You could say Rock Laforge operates the dairy farm of the future, and that’s why he received the 2015 New Brunswick Bioscience Achievement Award from BioNB.

A fourth-generation farmer from Saint-Andre (50 kilometres southeast of Edmundston), Laforge heads Laforge Bioenvironmental, which powers his farm by burning the gas produced by waste products. The residue is then used as fertilizer. The facility even produces enough electricity that it sells some to NB Power’s grid.

“We can only supply 1,000 kilowatts to the grid now … but eventually we may bring it up to 1,500 kilowatts,” Laforge said in a phone interview Wednesday.

The biogas facility represents a $7-million investment in two plants and together they generate clean, renewable energy.

The system comprises two anaerobic digesters that take waste such as manure and other residues from the Laforge farm and other neighbouring food producers. The waste is mixed and fed into the digesters so that it produces methane as the organic material breaks down. Each digester comprises a lagoon covered by a flexible membrane that captures the methane as it escapes the mixture. The methane — a form of natural gas — is then burned to power an electrical generator.

Related: In Praise of NB's Biotech Community

Laforge said he set up his first digester, with a 1,500-cubic-metre capacity, about seven years ago, and it was so successful that it led to the recent construction of a second digester with a capacity of 10,000 cubic metres.

The two plants generate enough energy to power the entire dairy operation and 1,000 homes in the area.

Once the mixture is completely broken down, the residue is a rich organic compost that Laforge uses as fertilizer.

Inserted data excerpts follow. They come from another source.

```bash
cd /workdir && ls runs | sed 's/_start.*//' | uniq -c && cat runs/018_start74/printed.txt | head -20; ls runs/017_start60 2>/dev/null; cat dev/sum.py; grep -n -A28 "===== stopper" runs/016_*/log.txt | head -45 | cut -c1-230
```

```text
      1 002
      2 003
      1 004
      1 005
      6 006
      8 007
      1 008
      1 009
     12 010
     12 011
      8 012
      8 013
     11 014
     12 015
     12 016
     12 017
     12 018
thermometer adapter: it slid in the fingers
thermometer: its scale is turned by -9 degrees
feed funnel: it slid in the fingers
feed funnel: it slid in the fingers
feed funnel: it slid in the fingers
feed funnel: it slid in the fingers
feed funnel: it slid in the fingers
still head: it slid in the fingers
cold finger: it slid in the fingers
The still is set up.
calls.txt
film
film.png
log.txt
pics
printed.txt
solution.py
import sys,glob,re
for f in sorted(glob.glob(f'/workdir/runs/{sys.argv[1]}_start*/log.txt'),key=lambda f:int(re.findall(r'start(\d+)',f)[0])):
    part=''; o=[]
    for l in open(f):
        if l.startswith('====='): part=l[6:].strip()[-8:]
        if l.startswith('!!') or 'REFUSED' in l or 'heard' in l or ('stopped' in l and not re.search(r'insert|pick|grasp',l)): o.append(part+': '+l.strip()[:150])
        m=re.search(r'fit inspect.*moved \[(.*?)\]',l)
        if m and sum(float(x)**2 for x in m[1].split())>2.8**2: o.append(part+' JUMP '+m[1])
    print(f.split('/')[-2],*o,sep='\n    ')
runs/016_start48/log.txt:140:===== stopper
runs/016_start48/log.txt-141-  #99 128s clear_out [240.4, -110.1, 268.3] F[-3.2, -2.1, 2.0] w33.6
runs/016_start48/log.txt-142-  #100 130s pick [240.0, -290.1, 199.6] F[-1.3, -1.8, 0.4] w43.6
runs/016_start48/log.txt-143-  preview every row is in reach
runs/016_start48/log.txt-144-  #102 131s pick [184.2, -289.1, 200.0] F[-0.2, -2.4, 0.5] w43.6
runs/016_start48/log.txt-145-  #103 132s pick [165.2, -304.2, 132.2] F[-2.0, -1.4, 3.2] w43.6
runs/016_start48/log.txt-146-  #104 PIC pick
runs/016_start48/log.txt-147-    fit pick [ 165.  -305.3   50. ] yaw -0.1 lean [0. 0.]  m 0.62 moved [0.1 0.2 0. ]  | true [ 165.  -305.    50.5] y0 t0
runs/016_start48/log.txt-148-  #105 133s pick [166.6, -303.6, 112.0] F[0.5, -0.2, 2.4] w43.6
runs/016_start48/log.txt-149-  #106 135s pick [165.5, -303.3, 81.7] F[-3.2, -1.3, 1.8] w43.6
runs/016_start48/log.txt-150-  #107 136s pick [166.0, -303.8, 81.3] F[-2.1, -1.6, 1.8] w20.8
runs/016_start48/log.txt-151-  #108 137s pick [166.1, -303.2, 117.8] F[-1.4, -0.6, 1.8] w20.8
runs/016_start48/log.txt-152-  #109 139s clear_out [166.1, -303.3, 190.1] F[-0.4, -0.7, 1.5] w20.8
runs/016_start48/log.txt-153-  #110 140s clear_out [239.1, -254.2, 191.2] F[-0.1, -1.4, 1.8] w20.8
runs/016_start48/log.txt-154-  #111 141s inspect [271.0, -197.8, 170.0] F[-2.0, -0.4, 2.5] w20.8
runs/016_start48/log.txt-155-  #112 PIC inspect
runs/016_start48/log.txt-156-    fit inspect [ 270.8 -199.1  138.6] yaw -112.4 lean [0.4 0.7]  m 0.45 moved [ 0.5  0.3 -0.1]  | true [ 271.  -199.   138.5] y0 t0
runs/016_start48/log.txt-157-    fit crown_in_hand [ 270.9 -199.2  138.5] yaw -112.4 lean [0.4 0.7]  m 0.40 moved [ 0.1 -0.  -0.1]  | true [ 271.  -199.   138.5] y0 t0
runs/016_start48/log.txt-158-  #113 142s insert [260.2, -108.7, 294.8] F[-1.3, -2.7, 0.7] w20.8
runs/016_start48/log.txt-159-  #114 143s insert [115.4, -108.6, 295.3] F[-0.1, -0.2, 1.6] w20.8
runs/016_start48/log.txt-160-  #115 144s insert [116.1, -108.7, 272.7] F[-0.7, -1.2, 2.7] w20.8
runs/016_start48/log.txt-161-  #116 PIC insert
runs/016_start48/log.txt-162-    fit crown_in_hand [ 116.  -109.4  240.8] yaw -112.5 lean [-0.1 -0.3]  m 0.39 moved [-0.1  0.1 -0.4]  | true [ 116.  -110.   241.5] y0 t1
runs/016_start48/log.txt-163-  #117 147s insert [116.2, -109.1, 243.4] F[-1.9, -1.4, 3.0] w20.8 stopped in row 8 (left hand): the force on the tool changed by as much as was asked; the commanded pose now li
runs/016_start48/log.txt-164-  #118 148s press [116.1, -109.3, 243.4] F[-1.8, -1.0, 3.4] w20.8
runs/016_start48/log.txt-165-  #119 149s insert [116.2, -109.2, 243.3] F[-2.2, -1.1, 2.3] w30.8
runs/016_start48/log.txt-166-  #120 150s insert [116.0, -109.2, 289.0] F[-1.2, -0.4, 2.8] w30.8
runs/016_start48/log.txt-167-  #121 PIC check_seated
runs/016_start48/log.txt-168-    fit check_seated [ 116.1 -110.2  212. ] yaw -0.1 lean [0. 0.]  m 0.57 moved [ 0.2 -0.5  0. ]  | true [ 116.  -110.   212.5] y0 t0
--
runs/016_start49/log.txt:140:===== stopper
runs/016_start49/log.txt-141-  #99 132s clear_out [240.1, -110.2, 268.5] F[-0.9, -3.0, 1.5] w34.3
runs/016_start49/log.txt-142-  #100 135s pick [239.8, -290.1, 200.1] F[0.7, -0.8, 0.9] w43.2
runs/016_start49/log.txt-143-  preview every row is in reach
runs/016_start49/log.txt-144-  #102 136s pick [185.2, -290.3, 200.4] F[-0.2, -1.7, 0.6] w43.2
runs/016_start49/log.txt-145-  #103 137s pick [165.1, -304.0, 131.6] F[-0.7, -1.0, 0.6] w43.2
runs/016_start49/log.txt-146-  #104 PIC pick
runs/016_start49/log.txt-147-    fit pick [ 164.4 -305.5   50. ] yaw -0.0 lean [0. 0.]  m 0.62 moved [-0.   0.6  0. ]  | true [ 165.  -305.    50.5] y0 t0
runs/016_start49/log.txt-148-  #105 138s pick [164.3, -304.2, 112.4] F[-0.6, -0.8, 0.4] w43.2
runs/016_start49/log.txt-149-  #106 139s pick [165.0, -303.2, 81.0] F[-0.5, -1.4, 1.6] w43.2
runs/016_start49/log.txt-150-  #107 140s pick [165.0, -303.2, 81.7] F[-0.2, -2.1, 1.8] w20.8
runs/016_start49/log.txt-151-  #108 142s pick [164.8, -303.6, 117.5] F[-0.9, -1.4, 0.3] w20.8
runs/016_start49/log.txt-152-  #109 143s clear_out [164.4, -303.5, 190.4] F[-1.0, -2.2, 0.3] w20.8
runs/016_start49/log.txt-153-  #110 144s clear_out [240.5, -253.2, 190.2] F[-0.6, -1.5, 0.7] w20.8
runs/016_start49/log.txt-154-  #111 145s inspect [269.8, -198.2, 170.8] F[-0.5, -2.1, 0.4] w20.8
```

“The Laforge facility is a compelling example of true New Brunswick resourcefulness, transforming residuals from local agriculture and food processors into sustainable, high-value products,” BioNB said in the news release that announced the award. “The Laforge family has a true entrepreneurial spirit, and they use the expertise learned from their own operations to help other farmers build similar projects.”

Laforge said he has worked closely on the project with the New Brunswick Community College Biorefinery Technology Scale-up Centre, whose researchers have helped in determining the optimum blend to produce the most methane possible.

He said he receives a payback for the capital investment over a 10-year period, so within three years from now the initial tank will have paid for itself. In addition to reducing his heating and electricity costs, he does not have to buy fertilizer, which further reduces his operating expenditures.

Laforge envisages expanding the operation in the future as other farms become more familiar with the operation. His farm is a 400-hectare operation, but the total farmland that could be using such an operation in his vicinity amounts to 3,200 hectares.

BioNB said the other finalists for its annual award were: Mycodev Group of Fredericton, which developed a new method of producing chitosan, a material that has numerous commercial applications in such fields as medicine, agriculture, wine or industry; and Erik Scheme, the NB Innovation Research Chair in Medical Devices, who is active in the medical technologies industry in Atlantic Canada.